Ratu terdiam dan kembali tersenyum manis di dekapan dada bidang seorang Adam Pratama Sanu.
"Jadi begini loh, RasAr itu aku dapat dari sebuah buku fantasi asmara yang aku temukan di perpustakaan sekolah saat kelas X dulu hehe" ucap Adam perlahan mulai menjelaskan.
"Owalah, mereka karakter dibuku itu kah atau gimana?" tanya Ratu melirik wajah Adam penuh rasa penasaran.

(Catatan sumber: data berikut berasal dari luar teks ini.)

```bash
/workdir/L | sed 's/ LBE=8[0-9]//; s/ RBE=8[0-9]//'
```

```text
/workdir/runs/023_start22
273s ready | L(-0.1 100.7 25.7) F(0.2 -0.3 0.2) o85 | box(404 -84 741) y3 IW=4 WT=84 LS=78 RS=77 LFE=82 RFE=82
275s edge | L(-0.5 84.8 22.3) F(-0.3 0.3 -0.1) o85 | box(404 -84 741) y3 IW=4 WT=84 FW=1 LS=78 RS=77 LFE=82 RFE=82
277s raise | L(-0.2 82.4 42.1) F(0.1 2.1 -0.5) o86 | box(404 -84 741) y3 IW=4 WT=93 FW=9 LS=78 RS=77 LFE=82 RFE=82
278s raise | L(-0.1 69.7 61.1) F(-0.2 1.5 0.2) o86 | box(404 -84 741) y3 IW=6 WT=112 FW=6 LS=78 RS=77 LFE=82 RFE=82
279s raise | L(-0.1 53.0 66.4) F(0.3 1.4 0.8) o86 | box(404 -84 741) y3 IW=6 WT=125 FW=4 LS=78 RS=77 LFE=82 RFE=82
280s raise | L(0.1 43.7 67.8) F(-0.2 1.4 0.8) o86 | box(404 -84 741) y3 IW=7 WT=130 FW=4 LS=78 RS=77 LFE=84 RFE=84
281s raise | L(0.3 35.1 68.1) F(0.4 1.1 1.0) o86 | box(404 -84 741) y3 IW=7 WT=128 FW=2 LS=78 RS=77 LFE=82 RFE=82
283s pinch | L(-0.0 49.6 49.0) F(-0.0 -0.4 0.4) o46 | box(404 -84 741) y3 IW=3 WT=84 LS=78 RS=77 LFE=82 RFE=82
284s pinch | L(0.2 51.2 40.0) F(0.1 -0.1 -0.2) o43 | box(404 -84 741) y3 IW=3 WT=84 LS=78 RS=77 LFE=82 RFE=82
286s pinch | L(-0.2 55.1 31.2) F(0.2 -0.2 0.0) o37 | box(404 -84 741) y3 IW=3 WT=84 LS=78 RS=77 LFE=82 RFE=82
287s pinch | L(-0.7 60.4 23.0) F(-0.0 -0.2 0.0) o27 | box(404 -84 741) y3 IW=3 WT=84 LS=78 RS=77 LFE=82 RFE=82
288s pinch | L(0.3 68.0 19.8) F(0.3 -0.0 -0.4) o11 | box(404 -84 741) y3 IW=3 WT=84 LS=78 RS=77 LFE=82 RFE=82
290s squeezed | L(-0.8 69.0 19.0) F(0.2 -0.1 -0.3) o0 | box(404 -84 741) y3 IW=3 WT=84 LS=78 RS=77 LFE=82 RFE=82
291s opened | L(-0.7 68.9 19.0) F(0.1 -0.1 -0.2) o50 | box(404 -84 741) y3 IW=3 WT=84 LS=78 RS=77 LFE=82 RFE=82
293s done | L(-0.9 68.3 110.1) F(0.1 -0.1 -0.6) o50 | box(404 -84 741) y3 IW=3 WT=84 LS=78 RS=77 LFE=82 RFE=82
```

"Iya benar, mereka berdua karakter disana. dimana Ras itu seorang remaja muda yang begitu lugu dan pendiam. sementara Ar adalah wanita arogan yang tomboy dan kasar dan keturunan anak kerajaan hehe." lanjut Adam.
"Ehm..begitu, lalu gimana kak? apa alesan kamu mengharumkan nama mereka berdua di hidup kamu?" Ratu makin penasaran.
Adam memalingkan wajah nya dan seketika meneteskan air mata. sontak Ratu meraih pipi Adam dan membalikkan nya kembali kearah pandangan Ratu.
"Jangan nangis kak" Ratu mengusap pipi Adam yang dibasahi oleh rintikan airmatanya.
"Ehm..aku ga tega rat" ucap Adam menunduk.
"Loh kenapa kak? ada apa dengan cerita itu? boleh kah aku baca sendiri buku itu?" tanya Ratu.
"Buku itu sudah hilang dek saat aku kelas XI" jawab Adam.
"Ehm..yaudah tenangkan diri kamu dulu lalu nanti lanjutkan lagi ceritanya ya?" Ratu mengusap punggung Adam mencoba menenangkan pacar barunya.
"Iya dek makasih ya" ucap Adam.
Beberapa menit kemudian hujan mengguyur rumah Ratu saat itu, membuat Adam memeluk erat kekasihnya agar tidak kedinginan.
Ratu yang merasa nyaman hanya bisa memejamkan matanya di dekapan Adam. merasakan apa yang tak pernah Reno berikan pada dirinya.
Memang kala itu Reno berpacaran dengan Ratu, namun tak berani berkenalan dengan orang tuanya. jangankan berkenalan, sekedar main kerumah Ratu pun Reno tak berani. karena pak Hendri dulunya terkenal sebagai mantan anak motor jalanan yang cukup beringas.
Berbeda dengan Adam yang penuh kesungguhan dari awal berani mencium tangan bu Nisa dan pak Hendri saat main kerumah Ratu. karena hal itu lah Ratu mulai mempercayai Adam sebagai pilihan terakhirnya insyaallah.
"Dulu di suatu daerah kerajaan, tinggal lah seorang pria culun dan pendiam. selalu dihina, dikucilkan bahkan tak ada yang ingin berteman dengannya." ucap Adam ditengah suara gemercik hujan di genting rumah Ratu.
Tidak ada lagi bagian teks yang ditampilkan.